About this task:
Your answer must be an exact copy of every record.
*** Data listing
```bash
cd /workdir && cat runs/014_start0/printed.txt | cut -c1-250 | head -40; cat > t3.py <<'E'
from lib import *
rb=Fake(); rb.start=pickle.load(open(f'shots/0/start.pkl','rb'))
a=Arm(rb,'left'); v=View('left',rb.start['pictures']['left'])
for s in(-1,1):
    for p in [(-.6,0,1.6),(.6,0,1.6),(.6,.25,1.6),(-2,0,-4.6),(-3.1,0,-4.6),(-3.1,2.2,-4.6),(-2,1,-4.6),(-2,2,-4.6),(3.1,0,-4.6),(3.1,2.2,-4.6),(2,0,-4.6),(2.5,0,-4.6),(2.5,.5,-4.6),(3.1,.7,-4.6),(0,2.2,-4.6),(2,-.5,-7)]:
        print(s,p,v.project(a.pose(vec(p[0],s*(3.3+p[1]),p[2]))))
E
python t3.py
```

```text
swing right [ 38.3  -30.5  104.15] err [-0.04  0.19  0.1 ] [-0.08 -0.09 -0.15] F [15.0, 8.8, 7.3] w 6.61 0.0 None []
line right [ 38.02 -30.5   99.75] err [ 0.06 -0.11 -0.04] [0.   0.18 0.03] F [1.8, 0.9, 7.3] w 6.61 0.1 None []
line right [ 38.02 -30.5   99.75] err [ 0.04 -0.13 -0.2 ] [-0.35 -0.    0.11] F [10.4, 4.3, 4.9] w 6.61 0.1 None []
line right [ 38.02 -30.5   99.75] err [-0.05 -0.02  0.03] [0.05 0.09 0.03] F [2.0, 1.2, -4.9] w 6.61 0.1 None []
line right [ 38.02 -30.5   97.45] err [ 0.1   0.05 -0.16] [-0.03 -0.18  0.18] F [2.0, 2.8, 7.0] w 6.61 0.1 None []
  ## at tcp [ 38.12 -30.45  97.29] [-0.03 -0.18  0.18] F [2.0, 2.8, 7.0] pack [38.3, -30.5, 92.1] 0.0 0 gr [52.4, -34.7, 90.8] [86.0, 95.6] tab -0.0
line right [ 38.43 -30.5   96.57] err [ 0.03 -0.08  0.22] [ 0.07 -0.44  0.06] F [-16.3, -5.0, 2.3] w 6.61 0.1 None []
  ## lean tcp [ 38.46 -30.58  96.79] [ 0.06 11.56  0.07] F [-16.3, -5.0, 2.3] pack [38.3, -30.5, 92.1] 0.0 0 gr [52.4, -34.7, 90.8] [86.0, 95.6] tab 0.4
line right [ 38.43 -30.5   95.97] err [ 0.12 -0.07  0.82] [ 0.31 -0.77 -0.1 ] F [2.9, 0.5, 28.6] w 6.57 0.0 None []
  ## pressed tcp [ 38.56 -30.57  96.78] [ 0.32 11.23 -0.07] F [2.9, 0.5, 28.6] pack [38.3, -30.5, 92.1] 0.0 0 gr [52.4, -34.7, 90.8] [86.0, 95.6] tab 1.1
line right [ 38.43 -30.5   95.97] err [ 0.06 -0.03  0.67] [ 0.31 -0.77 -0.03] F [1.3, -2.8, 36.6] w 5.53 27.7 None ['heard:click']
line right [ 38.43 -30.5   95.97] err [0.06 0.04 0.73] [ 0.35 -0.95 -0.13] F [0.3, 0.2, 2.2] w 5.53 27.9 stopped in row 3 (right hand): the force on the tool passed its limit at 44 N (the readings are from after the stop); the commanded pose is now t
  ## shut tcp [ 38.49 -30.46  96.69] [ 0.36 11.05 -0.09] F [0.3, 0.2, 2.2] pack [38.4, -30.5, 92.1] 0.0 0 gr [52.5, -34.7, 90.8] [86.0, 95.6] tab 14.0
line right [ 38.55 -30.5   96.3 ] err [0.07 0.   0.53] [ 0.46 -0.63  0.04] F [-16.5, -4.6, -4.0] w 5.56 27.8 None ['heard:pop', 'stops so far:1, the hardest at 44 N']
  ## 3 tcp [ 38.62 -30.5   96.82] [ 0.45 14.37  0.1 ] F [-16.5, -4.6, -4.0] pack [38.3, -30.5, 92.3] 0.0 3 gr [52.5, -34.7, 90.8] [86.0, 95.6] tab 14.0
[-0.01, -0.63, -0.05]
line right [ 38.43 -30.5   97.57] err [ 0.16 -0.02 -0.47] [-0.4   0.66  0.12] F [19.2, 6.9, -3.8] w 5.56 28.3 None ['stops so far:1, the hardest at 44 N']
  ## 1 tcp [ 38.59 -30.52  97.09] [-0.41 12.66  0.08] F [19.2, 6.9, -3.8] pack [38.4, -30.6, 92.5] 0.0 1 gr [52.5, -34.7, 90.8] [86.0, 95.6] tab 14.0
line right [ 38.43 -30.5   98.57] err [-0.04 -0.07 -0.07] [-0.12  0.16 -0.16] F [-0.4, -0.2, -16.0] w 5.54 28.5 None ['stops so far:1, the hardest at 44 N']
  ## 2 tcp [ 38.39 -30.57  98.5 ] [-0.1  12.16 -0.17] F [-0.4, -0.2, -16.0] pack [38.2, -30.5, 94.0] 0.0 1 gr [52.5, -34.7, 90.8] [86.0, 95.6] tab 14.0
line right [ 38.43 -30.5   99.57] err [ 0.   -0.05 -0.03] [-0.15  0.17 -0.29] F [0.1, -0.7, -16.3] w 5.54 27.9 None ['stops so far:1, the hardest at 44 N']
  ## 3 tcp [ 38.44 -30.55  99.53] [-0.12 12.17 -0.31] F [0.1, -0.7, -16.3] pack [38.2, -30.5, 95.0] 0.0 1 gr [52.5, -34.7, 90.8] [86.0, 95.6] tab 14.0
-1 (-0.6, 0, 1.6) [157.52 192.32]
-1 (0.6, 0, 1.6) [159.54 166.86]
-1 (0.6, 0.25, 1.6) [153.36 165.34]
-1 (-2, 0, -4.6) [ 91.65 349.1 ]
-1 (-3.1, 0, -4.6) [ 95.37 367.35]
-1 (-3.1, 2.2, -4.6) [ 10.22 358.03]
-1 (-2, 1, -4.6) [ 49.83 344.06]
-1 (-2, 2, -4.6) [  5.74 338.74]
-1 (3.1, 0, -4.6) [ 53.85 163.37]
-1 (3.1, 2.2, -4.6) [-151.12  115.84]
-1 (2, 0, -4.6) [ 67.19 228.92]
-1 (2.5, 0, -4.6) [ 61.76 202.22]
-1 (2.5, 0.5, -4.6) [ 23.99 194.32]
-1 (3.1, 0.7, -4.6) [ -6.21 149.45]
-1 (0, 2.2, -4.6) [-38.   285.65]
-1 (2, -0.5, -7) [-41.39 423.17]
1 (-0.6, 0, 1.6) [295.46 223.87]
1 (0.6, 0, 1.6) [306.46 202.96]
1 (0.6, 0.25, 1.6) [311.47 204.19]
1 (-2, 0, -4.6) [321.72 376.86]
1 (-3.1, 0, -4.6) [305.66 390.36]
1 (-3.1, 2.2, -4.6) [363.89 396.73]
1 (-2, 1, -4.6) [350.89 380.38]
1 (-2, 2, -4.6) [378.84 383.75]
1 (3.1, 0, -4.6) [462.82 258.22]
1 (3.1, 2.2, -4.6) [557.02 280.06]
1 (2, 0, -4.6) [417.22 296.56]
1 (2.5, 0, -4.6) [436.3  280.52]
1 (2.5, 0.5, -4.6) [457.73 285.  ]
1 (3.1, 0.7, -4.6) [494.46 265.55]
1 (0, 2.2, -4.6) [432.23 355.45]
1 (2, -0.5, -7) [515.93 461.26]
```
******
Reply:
```bash
cd /workdir && cat runs/014_start0/printed.txt | cut -c1-250 | head -40; cat > t3.py <<'E'
from lib import *
rb=Fake(); rb.start=pickle.load(open(f'shots/0/start.pkl','rb'))
a=Arm(rb,'left'); v=View('left',rb.start['pictures']['left'])
for s in(-1,1):
    for p in [(-.6,0,1.6),(.6,0,1.6),(.6,.25,1.6),(-2,0,-4.6),(-3.1,0,-4.6),(-3.1,2.2,-4.6),(-2,1,-4.6),(-2,2,-4.6),(3.1,0,-4.6),(3.1,2.2,-4.6),(2,0,-4.6),(2.5,0,-4.6),(2.5,.5,-4.6),(3.1,.7,-4.6),(0,2.2,-4.6),(2,-.5,-7)]:
        print(s,p,v.project(a.pose(vec(p[0],s*(3.3+p[1]),p[2]))))
E
python t3.py
```

```text
swing right [ 38.3  -30.5  104.15] err [-0.04  0.19  0.1 ] [-0.08 -0.09 -0.15] F [15.0, 8.8, 7.3] w 6.61 0.0 None []
line right [ 38.02 -30.5   99.75] err [ 0.06 -0.11 -0.04] [0.   0.18 0.03] F [1.8, 0.9, 7.3] w 6.61 0.1 None []
line right [ 38.02 -30.5   99.75] err [ 0.04 -0.13 -0.2 ] [-0.35 -0.    0.11] F [10.4, 4.3, 4.9] w 6.61 0.1 None []
line right [ 38.02 -30.5   99.75] err [-0.05 -0.02  0.03] [0.05 0.09 0.03] F [2.0, 1.2, -4.9] w 6.61 0.1 None []
line right [ 38.02 -30.5   97.45] err [ 0.1   0.05 -0.16] [-0.03 -0.18  0.18] F [2.0, 2.8, 7.0] w 6.61 0.1 None []
  ## at tcp [ 38.12 -30.45  97.29] [-0.03 -0.18  0.18] F [2.0, 2.8, 7.0] pack [38.3, -30.5, 92.1] 0.0 0 gr [52.4, -34.7, 90.8] [86.0, 95.6] tab -0.0
line right [ 38.43 -30.5   96.57] err [ 0.03 -0.08  0.22] [ 0.07 -0.44  0.06] F [-16.3, -5.0, 2.3] w 6.61 0.1 None []
  ## lean tcp [ 38.46 -30.58  96.79] [ 0.06 11.56  0.07] F [-16.3, -5.0, 2.3] pack [38.3, -30.5, 92.1] 0.0 0 gr [52.4, -34.7, 90.8] [86.0, 95.6] tab 0.4
line right [ 38.43 -30.5   95.97] err [ 0.12 -0.07  0.82] [ 0.31 -0.77 -0.1 ] F [2.9, 0.5, 28.6] w 6.57 0.0 None []
  ## pressed tcp [ 38.56 -30.57  96.78] [ 0.32 11.23 -0.07] F [2.9, 0.5, 28.6] pack [38.3, -30.5, 92.1] 0.0 0 gr [52.4, -34.7, 90.8] [86.0, 95.6] tab 1.1
line right [ 38.43 -30.5   95.97] err [ 0.06 -0.03  0.67] [ 0.31 -0.77 -0.03] F [1.3, -2.8, 36.6] w 5.53 27.7 None ['heard:click']
line right [ 38.43 -30.5   95.97] err [0.06 0.04 0.73] [ 0.35 -0.95 -0.13] F [0.3, 0.2, 2.2] w 5.53 27.9 stopped in row 3 (right hand): the force on the tool passed its limit at 44 N (the readings are from after the stop); the commanded pose is now t
  ## shut tcp [ 38.49 -30.46  96.69] [ 0.36 11.05 -0.09] F [0.3, 0.2, 2.2] pack [38.4, -30.5, 92.1] 0.0 0 gr [52.5, -34.7, 90.8] [86.0, 95.6] tab 14.0
line right [ 38.55 -30.5   96.3 ] err [0.07 0.   0.53] [ 0.46 -0.63  0.04] F [-16.5, -4.6, -4.0] w 5.56 27.8 None ['heard:pop', 'stops so far:1, the hardest at 44 N']
  ## 3 tcp [ 38.62 -30.5   96.82] [ 0.45 14.37  0.1 ] F [-16.5, -4.6, -4.0] pack [38.3, -30.5, 92.3] 0.0 3 gr [52.5, -34.7, 90.8] [86.0, 95.6] tab 14.0
[-0.01, -0.63, -0.05]
line right [ 38.43 -30.5   97.57] err [ 0.16 -0.02 -0.47] [-0.4   0.66  0.12] F [19.2, 6.9, -3.8] w 5.56 28.3 None ['stops so far:1, the hardest at 44 N']
  ## 1 tcp [ 38.59 -30.52  97.09] [-0.41 12.66  0.08] F [19.2, 6.9, -3.8] pack [38.4, -30.6, 92.5] 0.0 1 gr [52.5, -34.7, 90.8] [86.0, 95.6] tab 14.0
line right [ 38.43 -30.5   98.57] err [-0.04 -0.07 -0.07] [-0.12  0.16 -0.16] F [-0.4, -0.2, -16.0] w 5.54 28.5 None ['stops so far:1, the hardest at 44 N']
  ## 2 tcp [ 38.39 -30.57  98.5 ] [-0.1  12.16 -0.17] F [-0.4, -0.2, -16.0] pack [38.2, -30.5, 94.0] 0.0 1 gr [52.5, -34.7, 90.8] [86.0, 95.6] tab 14.0
line right [ 38.43 -30.5   99.57] err [ 0.   -0.05 -0.03] [-0.15  0.17 -0.29] F [0.1, -0.7, -16.3] w 5.54 27.9 None ['stops so far:1, the hardest at 44 N']
  ## 3 tcp [ 38.44 -30.55  99.53] [-0.12 12.17 -0.31] F [0.1, -0.7, -16.3] pack [38.2, -30.5, 95.0] 0.0 1 gr [52.5, -34.7, 90.8] [86.0, 95.6] tab 14.0
-1 (-0.6, 0, 1.6) [157.52 192.32]
-1 (0.6, 0, 1.6) [159.54 166.86]
-1 (0.6, 0.25, 1.6) [153.36 165.34]
-1 (-2, 0, -4.6) [ 91.65 349.1 ]
-1 (-3.1, 0, -4.6) [ 95.37 367.35]
-1 (-3.1, 2.2, -4.6) [ 10.22 358.03]
-1 (-2, 1, -4.6) [ 49.83 344.06]
-1 (-2, 2, -4.6) [  5.74 338.74]
-1 (3.1, 0, -4.6) [ 53.85 163.37]
-1 (3.1, 2.2, -4.6) [-151.12  115.84]
-1 (2, 0, -4.6) [ 67.19 228.92]
-1 (2.5, 0, -4.6) [ 61.76 202.22]
-1 (2.5, 0.5, -4.6) [ 23.99 194.32]
-1 (3.1, 0.7, -4.6) [ -6.21 149.45]
-1 (0, 2.2, -4.6) [-38.   285.65]
-1 (2, -0.5, -7) [-41.39 423.17]
1 (-0.6, 0, 1.6) [295.46 223.87]
1 (0.6, 0, 1.6) [306.46 202.96]
1 (0.6, 0.25, 1.6) [311.47 204.19]
1 (-2, 0, -4.6) [321.72 376.86]
1 (-3.1, 0, -4.6) [305.66 390.36]
1 (-3.1, 2.2, -4.6) [363.89 396.73]
1 (-2, 1, -4.6) [350.89 380.38]
1 (-2, 2, -4.6) [378.84 383.75]
1 (3.1, 0, -4.6) [462.82 258.22]
1 (3.1, 2.2, -4.6) [557.02 280.06]
1 (2, 0, -4.6) [417.22 296.56]
1 (2.5, 0, -4.6) [436.3  280.52]
1 (2.5, 0.5, -4.6) [457.73 285.  ]
1 (3.1, 0.7, -4.6) [494.46 265.55]
1 (0, 2.2, -4.6) [432.23 355.45]
1 (2, -0.5, -7) [515.93 461.26]
```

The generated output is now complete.